19/05/2020
"Signes", Hélène Mozer, éditions Ecbolade, fév. 2002, 48 pages
Enfin la nuit. D'abord un réduit de silence. Mais des mots nomades, déjà, rivalisent dans la datcha d'ombre : mesures de clarté comme enchère à la chandelle. Un vocable possible, encore ! Ou tel autre ? Travail, tourment, risques du choix.
Et voici que cesse le temps dévolu. Retour aux freins du silence. Plus de murmures. Déjà le jour.
Mais violette ou blanche, qui nacre ma pente : viola humilis sur mon destin gris.

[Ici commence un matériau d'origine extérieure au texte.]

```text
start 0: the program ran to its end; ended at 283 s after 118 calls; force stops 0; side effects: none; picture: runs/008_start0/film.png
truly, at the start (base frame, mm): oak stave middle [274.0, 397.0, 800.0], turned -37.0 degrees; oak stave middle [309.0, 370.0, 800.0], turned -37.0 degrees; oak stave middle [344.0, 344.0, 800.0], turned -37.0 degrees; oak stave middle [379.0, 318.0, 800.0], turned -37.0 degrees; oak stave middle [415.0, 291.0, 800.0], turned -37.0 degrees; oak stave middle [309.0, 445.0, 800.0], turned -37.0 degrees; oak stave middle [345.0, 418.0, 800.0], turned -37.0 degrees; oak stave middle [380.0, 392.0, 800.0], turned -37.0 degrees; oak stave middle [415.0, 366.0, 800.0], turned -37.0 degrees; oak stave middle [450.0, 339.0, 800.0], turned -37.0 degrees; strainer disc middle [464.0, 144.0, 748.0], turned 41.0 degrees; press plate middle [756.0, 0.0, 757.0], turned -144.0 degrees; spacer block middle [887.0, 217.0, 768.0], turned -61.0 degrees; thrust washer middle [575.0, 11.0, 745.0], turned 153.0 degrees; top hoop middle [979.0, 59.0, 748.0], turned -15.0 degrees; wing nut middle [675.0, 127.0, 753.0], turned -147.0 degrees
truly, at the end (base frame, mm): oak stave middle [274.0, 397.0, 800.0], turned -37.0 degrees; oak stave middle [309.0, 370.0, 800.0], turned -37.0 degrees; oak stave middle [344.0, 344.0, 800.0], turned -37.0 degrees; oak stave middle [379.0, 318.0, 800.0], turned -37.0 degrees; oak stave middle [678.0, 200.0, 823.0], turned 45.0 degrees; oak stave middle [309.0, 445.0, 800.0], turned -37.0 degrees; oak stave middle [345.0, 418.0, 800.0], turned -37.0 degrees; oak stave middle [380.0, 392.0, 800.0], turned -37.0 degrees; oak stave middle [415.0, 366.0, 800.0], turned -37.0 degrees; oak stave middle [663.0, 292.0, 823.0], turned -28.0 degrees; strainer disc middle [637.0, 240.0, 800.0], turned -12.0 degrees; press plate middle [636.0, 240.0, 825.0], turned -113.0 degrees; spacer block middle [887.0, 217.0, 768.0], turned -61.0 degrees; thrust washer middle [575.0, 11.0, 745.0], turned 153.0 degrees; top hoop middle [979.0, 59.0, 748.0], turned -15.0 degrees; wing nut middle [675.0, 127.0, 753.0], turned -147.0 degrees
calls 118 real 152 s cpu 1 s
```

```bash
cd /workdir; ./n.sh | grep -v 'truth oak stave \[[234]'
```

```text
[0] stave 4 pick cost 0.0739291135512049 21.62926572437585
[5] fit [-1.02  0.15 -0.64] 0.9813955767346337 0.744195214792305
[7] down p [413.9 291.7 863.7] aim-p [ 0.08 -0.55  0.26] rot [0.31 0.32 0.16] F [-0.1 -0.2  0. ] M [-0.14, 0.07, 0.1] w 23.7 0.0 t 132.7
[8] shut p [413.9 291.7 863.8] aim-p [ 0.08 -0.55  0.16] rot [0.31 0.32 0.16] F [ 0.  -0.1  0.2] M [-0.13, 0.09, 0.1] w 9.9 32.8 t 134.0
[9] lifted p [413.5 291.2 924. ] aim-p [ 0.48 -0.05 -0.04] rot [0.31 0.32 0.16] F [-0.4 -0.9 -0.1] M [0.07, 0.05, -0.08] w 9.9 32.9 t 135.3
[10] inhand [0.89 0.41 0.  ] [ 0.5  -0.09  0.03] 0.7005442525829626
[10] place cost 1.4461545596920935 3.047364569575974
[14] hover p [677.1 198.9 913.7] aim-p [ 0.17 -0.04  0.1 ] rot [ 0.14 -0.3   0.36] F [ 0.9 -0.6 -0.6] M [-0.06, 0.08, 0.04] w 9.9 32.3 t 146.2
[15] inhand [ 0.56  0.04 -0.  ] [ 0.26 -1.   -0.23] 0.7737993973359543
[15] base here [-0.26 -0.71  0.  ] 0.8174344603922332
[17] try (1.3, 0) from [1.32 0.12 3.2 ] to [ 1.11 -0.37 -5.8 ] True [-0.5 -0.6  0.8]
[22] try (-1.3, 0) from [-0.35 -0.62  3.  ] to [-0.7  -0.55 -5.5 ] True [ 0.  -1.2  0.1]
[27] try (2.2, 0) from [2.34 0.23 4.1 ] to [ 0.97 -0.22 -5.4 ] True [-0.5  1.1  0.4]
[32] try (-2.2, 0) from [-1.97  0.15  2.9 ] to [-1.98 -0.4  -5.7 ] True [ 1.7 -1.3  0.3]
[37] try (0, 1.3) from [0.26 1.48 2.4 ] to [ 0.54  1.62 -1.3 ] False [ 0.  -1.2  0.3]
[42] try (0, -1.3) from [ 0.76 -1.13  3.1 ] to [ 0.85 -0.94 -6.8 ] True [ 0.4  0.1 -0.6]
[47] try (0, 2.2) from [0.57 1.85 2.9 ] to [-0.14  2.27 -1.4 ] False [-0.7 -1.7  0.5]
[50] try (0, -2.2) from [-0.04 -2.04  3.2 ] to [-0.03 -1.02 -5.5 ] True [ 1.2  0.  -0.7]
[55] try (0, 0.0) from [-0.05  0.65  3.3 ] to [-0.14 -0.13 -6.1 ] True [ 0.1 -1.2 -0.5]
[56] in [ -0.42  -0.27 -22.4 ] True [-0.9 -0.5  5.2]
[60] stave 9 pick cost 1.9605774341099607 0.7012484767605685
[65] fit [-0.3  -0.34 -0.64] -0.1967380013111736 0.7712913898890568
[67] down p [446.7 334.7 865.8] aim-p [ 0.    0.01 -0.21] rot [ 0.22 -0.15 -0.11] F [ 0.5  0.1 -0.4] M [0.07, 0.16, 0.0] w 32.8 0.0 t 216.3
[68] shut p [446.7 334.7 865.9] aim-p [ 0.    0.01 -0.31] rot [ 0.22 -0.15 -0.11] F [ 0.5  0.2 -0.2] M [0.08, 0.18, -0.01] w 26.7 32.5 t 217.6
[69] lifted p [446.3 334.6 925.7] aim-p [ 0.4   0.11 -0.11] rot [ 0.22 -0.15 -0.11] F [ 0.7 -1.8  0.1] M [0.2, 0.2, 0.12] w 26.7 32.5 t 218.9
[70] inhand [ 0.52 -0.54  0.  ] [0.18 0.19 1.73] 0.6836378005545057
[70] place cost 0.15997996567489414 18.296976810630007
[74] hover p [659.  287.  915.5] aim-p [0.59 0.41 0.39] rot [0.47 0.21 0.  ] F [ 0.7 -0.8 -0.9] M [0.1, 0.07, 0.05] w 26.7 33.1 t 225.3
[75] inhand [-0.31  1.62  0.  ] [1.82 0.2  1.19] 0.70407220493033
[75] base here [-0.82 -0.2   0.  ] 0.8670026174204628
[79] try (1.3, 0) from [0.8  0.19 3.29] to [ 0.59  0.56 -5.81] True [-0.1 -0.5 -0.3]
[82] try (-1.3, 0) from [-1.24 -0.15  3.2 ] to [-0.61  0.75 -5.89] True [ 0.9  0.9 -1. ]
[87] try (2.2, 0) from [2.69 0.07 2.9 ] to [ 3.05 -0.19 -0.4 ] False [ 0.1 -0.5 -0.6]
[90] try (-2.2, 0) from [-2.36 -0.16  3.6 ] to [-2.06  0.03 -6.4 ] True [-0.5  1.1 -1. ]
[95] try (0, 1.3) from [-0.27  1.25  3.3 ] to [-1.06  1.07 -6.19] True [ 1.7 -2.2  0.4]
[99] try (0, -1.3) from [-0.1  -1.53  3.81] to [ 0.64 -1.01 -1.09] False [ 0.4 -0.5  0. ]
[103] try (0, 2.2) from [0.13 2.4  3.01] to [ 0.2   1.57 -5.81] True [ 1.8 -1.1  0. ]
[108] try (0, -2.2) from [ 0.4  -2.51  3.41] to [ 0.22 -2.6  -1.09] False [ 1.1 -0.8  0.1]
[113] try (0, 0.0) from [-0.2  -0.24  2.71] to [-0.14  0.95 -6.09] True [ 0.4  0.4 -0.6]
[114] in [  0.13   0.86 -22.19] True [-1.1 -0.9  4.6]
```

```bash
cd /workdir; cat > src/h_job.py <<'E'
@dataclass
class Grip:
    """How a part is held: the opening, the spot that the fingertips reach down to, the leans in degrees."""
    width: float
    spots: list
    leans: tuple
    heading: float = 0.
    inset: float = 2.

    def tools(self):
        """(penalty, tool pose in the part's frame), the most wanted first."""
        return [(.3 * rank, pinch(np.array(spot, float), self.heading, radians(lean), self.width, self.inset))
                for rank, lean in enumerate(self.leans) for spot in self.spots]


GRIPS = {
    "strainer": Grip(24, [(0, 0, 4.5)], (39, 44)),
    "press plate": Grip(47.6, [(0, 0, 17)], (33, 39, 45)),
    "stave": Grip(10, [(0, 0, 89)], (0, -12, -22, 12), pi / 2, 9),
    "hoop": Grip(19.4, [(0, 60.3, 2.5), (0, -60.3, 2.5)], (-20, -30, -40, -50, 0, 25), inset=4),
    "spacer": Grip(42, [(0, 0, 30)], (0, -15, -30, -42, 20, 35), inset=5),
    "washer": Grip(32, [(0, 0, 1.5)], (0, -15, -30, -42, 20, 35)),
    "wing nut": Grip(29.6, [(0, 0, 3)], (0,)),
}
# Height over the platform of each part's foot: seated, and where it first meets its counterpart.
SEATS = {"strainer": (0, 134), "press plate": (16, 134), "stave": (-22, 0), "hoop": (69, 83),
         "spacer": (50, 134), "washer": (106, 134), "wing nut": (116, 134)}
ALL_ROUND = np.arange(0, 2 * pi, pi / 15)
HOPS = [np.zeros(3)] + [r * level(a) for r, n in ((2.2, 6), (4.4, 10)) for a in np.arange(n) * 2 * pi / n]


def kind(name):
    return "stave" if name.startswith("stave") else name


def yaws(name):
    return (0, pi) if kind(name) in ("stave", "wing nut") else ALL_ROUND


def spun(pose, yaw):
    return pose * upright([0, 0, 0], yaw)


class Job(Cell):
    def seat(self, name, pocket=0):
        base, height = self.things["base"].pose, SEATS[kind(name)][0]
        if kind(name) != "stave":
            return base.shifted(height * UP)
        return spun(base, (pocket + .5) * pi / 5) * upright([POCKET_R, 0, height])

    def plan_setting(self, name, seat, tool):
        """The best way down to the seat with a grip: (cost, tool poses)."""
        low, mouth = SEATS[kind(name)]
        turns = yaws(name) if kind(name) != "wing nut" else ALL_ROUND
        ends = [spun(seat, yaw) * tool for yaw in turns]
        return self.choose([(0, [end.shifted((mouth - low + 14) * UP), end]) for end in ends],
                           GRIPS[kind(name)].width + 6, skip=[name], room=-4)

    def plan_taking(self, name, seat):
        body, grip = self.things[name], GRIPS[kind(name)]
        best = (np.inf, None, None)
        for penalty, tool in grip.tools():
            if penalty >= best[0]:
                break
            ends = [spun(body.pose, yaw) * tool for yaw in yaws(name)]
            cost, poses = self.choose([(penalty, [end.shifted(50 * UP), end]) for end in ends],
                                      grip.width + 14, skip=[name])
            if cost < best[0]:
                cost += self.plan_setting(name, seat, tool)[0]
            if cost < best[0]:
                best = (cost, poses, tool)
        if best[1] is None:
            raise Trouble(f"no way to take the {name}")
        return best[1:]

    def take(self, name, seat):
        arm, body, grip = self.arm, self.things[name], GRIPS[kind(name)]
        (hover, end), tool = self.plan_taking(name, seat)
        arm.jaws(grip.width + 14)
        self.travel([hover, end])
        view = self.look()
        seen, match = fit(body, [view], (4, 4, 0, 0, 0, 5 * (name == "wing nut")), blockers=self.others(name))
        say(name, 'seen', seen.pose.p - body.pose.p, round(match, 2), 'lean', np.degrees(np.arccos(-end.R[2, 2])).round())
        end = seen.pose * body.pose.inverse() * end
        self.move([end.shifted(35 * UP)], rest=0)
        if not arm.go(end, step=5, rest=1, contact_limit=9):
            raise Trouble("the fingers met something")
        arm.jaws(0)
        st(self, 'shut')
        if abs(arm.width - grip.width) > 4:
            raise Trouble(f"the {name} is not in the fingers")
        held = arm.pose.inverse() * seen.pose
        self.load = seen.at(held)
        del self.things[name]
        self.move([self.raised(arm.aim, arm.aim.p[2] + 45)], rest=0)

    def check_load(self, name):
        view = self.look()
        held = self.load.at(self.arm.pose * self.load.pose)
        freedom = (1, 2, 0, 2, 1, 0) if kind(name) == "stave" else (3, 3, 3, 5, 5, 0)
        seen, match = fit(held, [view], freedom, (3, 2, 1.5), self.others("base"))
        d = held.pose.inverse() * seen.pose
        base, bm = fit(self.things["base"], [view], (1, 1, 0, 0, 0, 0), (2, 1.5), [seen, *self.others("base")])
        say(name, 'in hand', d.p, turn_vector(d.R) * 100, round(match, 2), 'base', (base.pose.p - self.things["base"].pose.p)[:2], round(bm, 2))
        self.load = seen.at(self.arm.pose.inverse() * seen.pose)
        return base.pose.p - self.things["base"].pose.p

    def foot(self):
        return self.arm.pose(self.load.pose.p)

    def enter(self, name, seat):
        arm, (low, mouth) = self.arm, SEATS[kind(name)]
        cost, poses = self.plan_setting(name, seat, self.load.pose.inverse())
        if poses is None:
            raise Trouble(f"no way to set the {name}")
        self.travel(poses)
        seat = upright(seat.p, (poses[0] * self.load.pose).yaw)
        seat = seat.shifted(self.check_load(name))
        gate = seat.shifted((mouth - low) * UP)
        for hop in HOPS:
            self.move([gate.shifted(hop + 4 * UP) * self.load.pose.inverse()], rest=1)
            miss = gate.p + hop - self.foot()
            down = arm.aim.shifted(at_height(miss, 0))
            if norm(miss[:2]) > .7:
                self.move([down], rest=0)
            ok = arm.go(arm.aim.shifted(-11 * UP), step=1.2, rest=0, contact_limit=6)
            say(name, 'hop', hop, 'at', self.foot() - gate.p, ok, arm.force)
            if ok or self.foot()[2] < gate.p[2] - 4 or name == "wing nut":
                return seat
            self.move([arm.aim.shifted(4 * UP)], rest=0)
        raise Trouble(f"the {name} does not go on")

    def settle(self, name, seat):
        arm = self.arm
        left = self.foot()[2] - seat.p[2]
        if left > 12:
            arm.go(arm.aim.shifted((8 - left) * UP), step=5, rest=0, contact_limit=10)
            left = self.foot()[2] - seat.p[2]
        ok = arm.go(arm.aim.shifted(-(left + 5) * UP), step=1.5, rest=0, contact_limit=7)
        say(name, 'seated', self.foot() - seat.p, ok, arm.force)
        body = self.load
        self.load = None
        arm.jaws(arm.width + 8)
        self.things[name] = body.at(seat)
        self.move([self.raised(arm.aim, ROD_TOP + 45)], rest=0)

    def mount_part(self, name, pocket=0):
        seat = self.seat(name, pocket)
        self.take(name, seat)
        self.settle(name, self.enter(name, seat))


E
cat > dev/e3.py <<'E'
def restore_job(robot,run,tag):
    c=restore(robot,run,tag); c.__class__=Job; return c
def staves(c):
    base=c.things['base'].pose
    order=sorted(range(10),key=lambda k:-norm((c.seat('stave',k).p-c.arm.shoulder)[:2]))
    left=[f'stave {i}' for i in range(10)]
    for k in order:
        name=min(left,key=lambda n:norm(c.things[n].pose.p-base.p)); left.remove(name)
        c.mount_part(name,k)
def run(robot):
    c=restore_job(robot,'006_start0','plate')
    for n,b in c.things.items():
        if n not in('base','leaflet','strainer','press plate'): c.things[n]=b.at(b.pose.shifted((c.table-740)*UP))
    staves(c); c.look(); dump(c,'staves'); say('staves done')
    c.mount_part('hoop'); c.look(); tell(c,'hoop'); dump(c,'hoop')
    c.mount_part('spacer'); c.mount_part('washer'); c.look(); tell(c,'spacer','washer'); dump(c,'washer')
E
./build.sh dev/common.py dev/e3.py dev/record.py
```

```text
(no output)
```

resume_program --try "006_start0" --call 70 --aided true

Est-ce l'aube ? La fin d'un rêve ? Tristesse gris-rossignol... Faibles taches colorées émergeant de la pénombre. Puis la couleur prend forme en fondus de lumière, en irisées flammèches.
Ce serait un bouquet effervescent, mousseux, dont le contour des fleurs s'évapore par bouffées fines (et l'arôme, dans la buée, s'évade).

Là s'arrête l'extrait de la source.